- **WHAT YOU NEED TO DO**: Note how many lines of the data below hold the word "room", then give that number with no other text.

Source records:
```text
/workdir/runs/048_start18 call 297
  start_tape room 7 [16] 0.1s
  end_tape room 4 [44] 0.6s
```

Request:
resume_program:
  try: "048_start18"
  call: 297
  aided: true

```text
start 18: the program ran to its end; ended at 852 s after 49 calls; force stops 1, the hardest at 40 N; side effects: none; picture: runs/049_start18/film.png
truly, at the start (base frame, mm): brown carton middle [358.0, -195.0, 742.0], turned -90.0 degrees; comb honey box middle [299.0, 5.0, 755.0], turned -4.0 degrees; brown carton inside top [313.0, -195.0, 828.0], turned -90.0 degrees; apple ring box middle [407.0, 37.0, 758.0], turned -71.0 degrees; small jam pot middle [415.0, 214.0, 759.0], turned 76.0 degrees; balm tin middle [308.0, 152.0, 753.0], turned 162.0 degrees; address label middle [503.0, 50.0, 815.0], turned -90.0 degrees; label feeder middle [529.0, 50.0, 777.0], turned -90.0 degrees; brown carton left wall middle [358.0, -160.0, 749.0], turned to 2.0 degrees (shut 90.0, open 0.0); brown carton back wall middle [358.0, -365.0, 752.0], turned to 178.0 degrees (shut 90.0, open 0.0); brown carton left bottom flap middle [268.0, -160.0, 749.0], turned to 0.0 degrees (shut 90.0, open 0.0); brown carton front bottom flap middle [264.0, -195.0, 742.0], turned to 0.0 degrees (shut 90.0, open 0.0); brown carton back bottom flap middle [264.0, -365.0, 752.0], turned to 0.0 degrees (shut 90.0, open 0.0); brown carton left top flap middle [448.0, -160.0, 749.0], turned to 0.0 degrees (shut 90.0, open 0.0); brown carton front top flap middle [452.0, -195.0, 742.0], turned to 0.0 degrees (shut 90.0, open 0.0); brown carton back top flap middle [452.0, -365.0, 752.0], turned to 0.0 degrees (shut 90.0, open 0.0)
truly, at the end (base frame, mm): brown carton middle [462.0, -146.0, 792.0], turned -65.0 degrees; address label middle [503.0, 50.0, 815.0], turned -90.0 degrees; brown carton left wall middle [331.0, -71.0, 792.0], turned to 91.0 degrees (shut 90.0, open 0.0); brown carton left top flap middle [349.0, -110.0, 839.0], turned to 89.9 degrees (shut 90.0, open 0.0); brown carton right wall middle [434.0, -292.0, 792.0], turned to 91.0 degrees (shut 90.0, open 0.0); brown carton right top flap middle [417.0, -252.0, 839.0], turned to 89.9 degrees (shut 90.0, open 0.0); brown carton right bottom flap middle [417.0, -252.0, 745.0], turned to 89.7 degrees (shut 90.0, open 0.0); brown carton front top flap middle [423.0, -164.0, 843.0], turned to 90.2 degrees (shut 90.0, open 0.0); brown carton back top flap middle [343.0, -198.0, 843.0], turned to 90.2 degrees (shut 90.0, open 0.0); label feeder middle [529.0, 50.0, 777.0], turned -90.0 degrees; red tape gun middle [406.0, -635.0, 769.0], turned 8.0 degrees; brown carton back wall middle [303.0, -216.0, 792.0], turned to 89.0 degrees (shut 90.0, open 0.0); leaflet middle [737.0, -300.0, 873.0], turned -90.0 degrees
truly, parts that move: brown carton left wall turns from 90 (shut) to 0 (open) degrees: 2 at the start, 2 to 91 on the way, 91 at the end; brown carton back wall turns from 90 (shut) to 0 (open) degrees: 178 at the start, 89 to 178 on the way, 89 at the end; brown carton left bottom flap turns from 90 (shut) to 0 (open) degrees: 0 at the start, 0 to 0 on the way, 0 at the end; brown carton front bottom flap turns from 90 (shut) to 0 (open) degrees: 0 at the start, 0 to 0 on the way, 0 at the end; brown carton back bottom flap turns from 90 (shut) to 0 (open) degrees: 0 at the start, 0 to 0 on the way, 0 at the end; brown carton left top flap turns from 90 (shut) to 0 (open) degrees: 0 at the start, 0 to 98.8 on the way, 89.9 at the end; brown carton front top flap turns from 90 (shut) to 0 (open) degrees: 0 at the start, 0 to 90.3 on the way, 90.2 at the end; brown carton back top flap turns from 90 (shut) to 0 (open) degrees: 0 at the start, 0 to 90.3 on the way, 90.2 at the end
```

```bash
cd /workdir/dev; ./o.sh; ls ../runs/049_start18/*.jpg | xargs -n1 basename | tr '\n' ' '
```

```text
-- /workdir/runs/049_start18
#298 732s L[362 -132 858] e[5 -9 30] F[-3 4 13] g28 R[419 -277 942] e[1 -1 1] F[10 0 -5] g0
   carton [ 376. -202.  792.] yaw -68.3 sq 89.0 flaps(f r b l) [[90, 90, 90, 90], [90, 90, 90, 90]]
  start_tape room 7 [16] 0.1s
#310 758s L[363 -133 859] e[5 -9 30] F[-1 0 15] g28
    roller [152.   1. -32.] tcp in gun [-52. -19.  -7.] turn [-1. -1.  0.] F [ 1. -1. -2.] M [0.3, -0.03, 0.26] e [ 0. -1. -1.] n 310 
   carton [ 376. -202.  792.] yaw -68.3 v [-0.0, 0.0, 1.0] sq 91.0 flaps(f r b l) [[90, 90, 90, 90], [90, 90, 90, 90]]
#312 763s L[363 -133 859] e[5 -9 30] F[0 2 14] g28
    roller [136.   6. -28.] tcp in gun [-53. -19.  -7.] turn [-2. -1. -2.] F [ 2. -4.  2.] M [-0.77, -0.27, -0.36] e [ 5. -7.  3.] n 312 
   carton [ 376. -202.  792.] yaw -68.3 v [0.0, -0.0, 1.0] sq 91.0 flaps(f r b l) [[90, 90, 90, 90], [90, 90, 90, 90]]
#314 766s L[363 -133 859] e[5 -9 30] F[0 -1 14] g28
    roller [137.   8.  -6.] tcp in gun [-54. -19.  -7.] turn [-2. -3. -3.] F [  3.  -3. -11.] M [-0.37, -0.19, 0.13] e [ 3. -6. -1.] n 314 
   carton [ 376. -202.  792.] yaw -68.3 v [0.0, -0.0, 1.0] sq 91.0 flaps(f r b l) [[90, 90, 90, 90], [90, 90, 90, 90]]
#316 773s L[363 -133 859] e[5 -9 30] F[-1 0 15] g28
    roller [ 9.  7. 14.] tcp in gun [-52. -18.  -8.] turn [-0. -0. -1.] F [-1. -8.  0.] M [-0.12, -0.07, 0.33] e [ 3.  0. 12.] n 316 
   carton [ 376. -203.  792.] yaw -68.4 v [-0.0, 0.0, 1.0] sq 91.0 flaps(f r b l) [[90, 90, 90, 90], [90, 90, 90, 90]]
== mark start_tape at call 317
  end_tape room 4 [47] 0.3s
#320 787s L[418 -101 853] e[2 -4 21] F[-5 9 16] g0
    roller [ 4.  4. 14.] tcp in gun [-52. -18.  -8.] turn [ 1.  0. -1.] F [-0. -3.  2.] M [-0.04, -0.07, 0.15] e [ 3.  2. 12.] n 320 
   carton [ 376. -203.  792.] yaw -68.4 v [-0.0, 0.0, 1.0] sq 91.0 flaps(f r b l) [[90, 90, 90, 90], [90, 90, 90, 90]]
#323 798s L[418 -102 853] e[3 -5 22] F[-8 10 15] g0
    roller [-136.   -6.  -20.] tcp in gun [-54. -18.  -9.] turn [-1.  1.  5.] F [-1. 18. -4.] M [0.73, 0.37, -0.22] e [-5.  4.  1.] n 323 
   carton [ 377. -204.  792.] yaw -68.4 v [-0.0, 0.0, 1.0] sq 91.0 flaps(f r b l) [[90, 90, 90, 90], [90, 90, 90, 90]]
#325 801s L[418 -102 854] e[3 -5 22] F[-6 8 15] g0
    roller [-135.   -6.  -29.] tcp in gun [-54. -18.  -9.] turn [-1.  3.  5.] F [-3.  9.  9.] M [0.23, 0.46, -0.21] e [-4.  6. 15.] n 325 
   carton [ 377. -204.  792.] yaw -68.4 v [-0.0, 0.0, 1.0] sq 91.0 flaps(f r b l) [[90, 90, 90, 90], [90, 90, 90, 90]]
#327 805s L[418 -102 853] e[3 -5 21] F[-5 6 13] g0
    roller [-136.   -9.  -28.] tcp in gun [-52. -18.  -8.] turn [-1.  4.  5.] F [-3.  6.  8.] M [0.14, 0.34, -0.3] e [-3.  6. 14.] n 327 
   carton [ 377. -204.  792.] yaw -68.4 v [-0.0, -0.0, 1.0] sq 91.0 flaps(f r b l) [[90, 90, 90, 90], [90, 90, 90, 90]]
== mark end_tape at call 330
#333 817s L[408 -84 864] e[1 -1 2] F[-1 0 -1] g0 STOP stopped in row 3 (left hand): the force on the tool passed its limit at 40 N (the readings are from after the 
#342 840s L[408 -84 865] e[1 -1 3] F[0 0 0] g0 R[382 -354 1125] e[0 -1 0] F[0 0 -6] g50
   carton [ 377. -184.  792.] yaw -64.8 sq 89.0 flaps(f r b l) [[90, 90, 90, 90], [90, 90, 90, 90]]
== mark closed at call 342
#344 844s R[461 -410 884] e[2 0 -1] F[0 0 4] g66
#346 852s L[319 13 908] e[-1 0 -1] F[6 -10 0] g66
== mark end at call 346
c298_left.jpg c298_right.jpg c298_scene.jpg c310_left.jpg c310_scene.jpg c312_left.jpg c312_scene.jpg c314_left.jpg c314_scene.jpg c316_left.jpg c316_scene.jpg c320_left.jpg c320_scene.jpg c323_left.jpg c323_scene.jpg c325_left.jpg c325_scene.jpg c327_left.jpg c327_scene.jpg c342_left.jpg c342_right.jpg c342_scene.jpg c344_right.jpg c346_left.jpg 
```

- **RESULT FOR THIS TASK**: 4